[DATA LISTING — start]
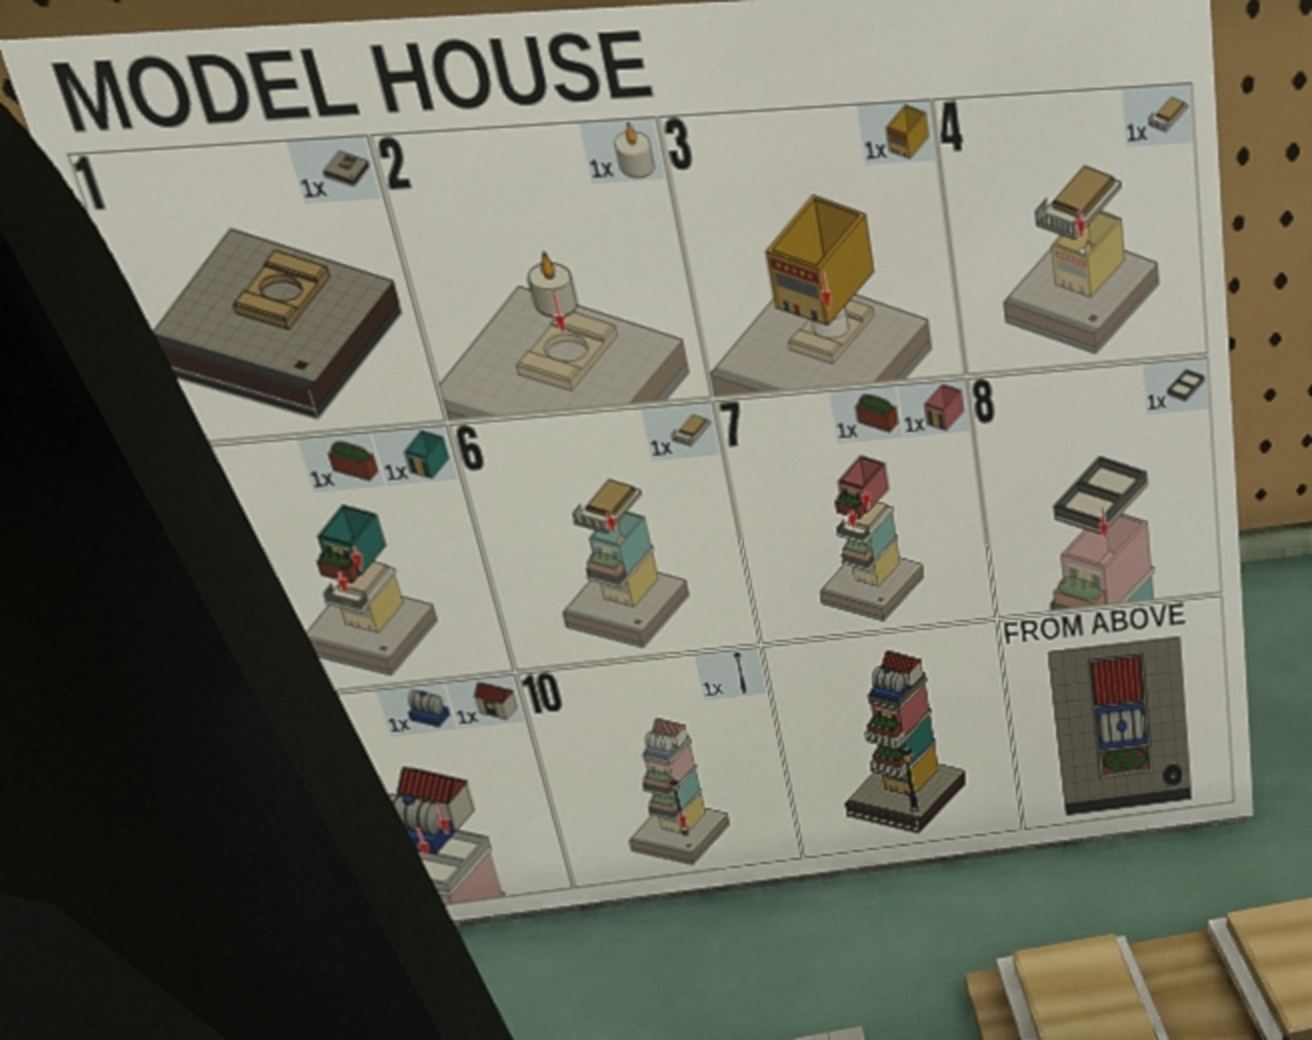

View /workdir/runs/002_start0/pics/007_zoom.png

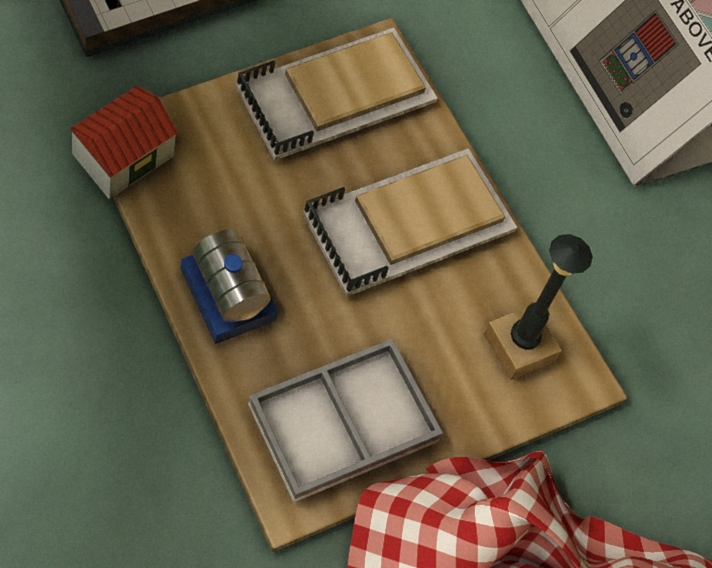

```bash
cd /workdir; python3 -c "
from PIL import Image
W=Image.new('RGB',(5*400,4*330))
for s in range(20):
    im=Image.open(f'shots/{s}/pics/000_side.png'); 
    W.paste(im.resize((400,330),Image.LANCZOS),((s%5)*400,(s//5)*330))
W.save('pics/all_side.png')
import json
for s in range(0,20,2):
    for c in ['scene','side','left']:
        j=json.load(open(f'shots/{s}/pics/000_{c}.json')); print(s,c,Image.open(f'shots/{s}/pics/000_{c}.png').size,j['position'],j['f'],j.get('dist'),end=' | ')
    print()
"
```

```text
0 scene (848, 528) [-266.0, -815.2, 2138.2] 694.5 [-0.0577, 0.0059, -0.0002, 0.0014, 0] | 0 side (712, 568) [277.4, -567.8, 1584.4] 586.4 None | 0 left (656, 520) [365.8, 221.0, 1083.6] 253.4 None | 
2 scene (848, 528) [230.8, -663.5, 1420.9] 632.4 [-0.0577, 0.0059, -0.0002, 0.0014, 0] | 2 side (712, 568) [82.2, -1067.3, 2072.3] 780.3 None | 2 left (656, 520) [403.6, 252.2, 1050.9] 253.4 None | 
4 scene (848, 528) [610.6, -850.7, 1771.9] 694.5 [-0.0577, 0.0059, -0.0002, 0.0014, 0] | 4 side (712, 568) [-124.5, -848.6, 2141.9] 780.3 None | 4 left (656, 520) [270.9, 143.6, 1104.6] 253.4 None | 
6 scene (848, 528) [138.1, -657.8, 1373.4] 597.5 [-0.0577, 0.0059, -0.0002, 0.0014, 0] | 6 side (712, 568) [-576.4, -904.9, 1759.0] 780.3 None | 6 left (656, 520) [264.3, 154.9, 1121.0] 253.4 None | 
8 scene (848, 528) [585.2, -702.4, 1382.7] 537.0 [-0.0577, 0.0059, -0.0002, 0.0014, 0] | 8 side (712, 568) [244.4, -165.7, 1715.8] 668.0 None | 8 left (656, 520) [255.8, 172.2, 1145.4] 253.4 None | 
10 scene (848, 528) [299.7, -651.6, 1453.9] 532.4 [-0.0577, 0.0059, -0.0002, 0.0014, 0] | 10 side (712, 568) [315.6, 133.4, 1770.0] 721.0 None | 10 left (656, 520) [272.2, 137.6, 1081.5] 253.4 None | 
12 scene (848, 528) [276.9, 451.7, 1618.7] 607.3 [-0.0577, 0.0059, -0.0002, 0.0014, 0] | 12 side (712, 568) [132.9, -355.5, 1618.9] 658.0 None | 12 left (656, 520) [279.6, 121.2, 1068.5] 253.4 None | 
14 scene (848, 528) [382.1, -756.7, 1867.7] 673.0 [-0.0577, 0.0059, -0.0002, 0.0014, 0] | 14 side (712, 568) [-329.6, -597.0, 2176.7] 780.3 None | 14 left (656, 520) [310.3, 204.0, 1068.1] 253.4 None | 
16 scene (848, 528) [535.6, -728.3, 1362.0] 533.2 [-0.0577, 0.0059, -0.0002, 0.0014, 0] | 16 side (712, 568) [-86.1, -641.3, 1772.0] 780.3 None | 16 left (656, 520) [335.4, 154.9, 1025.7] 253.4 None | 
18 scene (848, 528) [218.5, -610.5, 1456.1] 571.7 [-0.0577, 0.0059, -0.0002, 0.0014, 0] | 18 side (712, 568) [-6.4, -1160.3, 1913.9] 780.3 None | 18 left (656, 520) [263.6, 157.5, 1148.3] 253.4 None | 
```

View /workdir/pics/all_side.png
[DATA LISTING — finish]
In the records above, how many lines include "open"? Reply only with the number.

2